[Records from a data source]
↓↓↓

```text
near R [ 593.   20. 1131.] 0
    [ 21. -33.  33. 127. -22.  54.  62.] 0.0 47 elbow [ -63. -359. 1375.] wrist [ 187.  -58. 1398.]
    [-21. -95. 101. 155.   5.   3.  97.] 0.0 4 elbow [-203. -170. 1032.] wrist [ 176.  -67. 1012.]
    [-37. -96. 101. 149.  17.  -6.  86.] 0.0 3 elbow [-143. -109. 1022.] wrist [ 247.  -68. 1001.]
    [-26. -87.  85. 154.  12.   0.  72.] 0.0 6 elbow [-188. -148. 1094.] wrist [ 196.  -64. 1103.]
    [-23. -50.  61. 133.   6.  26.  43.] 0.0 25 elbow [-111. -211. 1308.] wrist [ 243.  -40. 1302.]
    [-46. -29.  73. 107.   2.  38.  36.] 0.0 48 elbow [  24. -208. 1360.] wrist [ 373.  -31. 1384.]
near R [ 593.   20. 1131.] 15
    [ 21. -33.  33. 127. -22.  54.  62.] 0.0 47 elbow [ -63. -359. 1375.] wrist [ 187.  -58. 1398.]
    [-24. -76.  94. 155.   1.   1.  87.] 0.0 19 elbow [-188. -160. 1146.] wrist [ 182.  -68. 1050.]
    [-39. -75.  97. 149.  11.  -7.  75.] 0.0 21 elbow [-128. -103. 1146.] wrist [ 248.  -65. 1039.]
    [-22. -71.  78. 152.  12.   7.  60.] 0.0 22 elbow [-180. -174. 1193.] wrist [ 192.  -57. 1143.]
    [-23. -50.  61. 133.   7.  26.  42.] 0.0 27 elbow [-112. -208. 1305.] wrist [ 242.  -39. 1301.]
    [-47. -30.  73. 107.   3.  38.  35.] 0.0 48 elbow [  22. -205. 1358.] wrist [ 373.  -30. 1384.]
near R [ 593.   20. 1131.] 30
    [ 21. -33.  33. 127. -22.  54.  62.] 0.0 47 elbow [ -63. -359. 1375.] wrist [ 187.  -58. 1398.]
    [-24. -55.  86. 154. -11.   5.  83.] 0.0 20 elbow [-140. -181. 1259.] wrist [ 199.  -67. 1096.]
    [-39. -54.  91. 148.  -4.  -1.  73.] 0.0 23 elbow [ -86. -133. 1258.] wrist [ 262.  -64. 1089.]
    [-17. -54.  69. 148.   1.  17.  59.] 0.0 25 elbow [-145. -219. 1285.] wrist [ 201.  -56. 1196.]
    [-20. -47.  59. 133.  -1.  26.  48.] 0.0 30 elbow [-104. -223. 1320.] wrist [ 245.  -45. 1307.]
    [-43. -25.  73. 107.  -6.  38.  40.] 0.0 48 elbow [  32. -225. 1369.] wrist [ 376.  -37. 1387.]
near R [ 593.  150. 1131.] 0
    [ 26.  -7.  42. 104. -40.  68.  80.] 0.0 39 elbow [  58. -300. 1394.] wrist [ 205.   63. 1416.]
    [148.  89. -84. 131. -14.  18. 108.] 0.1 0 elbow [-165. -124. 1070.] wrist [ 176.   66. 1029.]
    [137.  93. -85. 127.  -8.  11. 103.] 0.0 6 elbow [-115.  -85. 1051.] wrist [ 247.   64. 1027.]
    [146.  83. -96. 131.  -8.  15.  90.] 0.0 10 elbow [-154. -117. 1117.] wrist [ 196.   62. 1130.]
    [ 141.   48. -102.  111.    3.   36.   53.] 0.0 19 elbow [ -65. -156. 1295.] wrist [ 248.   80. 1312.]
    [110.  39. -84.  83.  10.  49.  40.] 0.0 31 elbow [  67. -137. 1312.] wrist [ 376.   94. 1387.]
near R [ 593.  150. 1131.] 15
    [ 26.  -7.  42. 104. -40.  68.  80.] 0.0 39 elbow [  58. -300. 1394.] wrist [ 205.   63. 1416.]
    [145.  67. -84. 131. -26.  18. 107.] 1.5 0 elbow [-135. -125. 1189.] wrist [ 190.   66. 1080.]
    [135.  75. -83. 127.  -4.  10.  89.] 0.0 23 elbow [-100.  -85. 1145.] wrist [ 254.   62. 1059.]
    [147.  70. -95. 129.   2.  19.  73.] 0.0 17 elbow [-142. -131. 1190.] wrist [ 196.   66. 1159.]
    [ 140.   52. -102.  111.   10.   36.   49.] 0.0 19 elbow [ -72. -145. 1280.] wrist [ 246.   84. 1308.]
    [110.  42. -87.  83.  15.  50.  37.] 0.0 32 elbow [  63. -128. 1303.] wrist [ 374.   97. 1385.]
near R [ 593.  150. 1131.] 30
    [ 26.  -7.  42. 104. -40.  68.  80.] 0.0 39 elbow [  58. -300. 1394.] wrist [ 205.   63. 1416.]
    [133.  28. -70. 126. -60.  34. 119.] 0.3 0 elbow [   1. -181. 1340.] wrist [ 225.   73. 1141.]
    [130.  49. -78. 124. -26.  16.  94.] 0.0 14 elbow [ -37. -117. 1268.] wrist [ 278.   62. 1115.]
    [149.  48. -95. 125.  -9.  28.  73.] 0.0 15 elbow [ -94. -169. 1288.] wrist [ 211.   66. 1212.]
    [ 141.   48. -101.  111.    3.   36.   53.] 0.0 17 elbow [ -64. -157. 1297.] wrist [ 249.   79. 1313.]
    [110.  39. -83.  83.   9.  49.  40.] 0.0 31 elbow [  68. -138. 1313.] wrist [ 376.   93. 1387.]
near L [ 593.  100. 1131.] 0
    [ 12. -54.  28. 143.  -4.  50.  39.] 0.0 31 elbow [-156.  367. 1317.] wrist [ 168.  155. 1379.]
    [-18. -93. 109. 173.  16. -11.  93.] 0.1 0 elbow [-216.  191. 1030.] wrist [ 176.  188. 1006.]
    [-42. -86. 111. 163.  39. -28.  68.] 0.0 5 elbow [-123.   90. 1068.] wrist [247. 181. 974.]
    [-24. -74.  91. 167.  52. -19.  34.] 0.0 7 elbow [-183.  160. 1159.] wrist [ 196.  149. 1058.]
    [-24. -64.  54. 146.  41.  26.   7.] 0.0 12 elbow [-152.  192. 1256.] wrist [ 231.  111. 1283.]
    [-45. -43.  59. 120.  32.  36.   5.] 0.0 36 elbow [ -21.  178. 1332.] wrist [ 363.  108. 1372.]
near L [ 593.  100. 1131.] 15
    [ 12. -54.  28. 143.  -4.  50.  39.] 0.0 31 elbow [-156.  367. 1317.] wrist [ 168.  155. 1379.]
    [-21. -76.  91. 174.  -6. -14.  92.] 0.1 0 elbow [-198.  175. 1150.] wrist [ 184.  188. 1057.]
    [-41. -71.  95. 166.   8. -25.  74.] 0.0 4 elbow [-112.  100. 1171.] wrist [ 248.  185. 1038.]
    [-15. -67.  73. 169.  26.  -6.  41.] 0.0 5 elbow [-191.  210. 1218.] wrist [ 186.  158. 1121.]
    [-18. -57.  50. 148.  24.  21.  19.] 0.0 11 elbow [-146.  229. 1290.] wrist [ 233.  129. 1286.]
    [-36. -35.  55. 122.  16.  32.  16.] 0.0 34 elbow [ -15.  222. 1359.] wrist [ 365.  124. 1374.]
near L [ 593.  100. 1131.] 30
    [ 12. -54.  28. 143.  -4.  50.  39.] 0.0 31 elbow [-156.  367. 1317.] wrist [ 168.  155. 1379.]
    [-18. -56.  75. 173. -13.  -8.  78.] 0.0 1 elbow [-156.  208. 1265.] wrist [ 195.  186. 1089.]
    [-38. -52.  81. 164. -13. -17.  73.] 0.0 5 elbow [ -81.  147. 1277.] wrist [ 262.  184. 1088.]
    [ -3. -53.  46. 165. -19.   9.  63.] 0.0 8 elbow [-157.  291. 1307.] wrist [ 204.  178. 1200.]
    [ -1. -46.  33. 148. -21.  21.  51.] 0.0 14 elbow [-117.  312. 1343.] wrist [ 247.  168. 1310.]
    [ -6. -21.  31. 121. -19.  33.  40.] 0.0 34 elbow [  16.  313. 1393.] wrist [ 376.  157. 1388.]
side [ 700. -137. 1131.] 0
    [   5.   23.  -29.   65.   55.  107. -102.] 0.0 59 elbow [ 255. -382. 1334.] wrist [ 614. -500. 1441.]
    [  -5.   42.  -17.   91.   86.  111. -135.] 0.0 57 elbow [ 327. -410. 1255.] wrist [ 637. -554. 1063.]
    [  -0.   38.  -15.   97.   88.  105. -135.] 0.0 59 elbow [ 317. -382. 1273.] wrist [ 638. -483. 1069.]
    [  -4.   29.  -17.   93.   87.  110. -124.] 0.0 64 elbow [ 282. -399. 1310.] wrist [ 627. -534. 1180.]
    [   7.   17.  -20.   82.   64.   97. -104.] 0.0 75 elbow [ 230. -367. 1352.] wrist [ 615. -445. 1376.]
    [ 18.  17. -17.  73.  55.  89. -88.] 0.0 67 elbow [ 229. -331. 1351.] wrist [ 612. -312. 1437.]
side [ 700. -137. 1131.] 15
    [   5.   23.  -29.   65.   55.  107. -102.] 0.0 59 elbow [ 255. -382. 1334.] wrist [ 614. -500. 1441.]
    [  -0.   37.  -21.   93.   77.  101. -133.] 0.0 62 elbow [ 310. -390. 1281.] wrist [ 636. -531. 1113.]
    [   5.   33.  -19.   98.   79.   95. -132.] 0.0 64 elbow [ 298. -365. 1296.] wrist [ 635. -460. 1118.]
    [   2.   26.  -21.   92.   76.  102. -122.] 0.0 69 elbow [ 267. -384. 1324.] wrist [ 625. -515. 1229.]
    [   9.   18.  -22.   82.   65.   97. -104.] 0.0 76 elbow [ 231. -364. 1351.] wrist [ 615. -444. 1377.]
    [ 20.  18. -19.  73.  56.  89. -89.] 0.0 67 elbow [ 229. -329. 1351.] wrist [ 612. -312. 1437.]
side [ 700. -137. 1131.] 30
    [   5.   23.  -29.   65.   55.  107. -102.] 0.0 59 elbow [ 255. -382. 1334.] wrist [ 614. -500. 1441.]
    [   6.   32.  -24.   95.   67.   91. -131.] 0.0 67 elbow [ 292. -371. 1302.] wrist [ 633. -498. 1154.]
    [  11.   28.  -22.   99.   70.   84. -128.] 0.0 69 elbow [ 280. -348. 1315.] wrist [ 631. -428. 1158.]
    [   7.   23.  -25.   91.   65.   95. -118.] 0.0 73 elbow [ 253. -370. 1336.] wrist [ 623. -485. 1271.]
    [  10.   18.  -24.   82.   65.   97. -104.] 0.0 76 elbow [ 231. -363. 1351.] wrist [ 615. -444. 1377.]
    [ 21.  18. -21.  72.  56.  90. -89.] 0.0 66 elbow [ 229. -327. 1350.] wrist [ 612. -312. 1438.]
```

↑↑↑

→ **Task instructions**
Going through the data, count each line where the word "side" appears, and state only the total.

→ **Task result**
3